The sympathetic lowest centers are located in the intermediolateral nucleus of the spinal thoracolumbar segments T10 to L2. The parasympathetic lowest center is located in the sacral parasympathetic nucleus of spinal segments S2 to S4, while the somatic nerves originate from Onuf's nucleus in the lumbosacral region of the spinal cord (26). Prior to ejaculation, under the control of the autonomic nervous system, sperms are transported from the tail of the epididymis to the ampulla of the vas deferens through the contraction of smooth muscle tissues. When provided with sufficient stimulation, sympathetic efferent fibers from spinal segments T10 to L2 are activated. These fibers innervate the smooth muscle cells in the epididymis, vas deferens, prostate, and seminal vesicles, leading to their contraction. Through the coordinated peristaltic contraction of these structures, sperms and the seminal fluid are transported to the posterior urethra, a process referred to as ejaculation. This is followed by a sympathetic-mediated contraction of the bladder neck, while the external urethral sphincter relaxes through the coordinated action of parasympathetic fibers from spinal segments S2-4. Penile innervation arises from the autonomic nervous system (sympathetic and parasympathetic) as well as from somatic nerves that provide sensory and motor innervation (Figure 1). It is noteworthy that erection and ejaculation rely on two entirely separate neural processes; this means that an erection is not a prerequisite for ejaculation and fertility (3).

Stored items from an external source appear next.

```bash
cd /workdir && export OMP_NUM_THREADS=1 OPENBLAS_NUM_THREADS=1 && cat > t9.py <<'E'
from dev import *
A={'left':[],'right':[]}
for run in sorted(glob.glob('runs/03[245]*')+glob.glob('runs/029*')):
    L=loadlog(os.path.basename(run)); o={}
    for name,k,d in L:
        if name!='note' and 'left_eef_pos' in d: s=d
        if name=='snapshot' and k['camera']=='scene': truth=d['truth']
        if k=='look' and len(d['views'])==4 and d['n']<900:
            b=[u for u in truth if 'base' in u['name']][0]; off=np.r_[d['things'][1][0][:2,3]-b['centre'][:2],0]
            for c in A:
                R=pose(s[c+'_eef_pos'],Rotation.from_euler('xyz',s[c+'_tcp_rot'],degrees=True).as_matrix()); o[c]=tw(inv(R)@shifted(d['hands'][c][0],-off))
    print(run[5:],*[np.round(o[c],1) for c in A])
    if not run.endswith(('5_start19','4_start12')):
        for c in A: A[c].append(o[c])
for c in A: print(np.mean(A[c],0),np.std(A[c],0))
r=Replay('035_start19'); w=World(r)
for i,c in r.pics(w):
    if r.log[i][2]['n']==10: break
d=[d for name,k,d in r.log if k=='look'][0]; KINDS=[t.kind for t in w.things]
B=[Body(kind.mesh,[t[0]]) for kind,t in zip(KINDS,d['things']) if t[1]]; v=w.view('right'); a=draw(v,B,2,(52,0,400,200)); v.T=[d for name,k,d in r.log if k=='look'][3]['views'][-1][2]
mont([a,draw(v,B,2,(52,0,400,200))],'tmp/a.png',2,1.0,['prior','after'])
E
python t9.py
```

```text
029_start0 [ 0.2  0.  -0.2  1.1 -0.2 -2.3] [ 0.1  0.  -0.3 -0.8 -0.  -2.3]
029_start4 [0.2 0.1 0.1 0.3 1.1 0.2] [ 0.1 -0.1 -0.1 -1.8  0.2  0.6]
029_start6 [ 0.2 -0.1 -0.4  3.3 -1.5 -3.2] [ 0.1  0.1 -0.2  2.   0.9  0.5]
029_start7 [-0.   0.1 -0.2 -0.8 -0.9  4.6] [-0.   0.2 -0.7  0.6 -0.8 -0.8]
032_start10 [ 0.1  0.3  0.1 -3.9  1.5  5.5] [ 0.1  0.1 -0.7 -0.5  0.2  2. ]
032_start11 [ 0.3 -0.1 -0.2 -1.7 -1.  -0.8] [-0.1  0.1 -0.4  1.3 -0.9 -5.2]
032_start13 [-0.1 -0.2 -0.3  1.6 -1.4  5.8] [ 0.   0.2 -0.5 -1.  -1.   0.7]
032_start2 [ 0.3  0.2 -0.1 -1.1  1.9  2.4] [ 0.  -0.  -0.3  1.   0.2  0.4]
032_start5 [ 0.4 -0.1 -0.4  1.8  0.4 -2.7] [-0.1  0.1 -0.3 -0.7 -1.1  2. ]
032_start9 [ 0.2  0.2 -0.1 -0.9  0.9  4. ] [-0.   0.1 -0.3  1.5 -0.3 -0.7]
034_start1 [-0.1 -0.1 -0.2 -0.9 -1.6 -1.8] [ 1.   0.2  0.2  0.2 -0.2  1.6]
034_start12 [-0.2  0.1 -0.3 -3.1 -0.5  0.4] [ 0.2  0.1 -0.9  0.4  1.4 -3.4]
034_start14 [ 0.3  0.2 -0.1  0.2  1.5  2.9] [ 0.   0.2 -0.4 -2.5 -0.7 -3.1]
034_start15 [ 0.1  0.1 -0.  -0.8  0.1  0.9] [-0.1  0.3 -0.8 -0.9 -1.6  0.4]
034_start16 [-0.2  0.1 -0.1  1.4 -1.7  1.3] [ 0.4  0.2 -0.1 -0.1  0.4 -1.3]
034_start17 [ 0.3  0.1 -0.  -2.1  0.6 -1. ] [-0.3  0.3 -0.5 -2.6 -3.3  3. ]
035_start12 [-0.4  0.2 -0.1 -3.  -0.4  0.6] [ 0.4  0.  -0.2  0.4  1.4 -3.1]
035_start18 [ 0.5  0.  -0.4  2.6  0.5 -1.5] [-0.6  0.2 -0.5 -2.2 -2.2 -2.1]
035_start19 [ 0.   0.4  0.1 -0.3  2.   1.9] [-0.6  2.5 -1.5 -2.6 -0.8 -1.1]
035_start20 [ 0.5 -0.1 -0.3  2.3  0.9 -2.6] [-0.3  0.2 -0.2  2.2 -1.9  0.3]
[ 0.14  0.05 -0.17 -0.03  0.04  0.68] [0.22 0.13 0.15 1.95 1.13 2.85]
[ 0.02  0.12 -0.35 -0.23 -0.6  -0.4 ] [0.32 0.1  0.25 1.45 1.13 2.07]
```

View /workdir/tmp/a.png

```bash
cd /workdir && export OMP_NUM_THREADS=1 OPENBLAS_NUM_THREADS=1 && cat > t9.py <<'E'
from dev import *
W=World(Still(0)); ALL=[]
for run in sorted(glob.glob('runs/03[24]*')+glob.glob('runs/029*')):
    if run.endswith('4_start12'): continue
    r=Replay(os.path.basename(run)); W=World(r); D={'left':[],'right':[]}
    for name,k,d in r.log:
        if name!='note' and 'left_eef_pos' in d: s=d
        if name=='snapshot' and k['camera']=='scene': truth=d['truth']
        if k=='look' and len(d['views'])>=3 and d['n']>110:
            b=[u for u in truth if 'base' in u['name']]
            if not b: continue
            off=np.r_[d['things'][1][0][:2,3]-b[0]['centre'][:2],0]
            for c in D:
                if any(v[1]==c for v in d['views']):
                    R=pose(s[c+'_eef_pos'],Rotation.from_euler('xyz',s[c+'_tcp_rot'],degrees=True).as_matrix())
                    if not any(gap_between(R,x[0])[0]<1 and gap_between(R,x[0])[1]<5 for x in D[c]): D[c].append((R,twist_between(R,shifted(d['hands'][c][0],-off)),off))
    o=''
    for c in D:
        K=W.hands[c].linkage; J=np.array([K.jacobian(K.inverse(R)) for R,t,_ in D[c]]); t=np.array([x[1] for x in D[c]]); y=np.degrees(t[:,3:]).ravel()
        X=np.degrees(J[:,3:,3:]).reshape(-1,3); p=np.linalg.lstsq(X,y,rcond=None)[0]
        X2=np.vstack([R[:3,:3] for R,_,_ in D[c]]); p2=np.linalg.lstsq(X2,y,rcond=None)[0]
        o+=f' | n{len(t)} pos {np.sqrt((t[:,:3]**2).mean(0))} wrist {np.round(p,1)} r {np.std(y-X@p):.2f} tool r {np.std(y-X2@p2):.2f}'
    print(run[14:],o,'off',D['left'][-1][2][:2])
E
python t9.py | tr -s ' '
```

A research study has found a significant positive correlation between over activity of the autonomic nervous system and prostate size (27). The sympathetic nervous system can promote the early onset of prostate cancer, while the parasympathetic nerve fibers promote the metastasis of the cancer (28). Prostate cancer and benign prostatic hyperplasia can lead to urinary obstruction or retention, which may affect the hindered expulsion of sperm, thus affecting the quality and quantity of sperm. In addition, benign prostatic hyperplasia may cause a decrease in prostate fluid secretion or changes in its quality, which can further impact the quality of semen. These factors can potentially have a negative impact on male fertility, leading to infertility issues (29).

In men with spinal cord injuries, the nerves responsible for erection and ejaculation may be partially or completely damaged. Consequently, sexual dysfunction and infertility are exceedingly common among male spinal cord injury patients, with approximately 90% of men with spinal cord injuries unable to ejaculate through masturbation or regular sexual intercourse (30). While many men with spinal cord injuries can achieve reflexive erections and engage in intercourse, they cannot procreate without medical assistance. Beyond ejaculatory dysfunction, men with spinal cord injuries also experience a decline in semen quality, with a reduced sperm count and vitality (31). Furthermore, the semen of men with spinal cord injuries shows greater DNA damage compared to that of men in their reproductive age (32). Researchers have explored various reasons for the compromised semen quality in men with spinal cord injuries. These include alterations in prostaglandins, inflammatory cytokines, inflammatory amylosomes, changes in seminal plasma protein content, dysfunction of the accessory glands, bladder dyscoordination, over-activation of the immune system, and prostatic exhaustion (33–35). Abnormalities in semen quality might also be influenced by indirect factors and lifestyle changes, such as the severity of the spinal cord injury, testicular overheating, bladder management, or specific ejaculation techniques (33).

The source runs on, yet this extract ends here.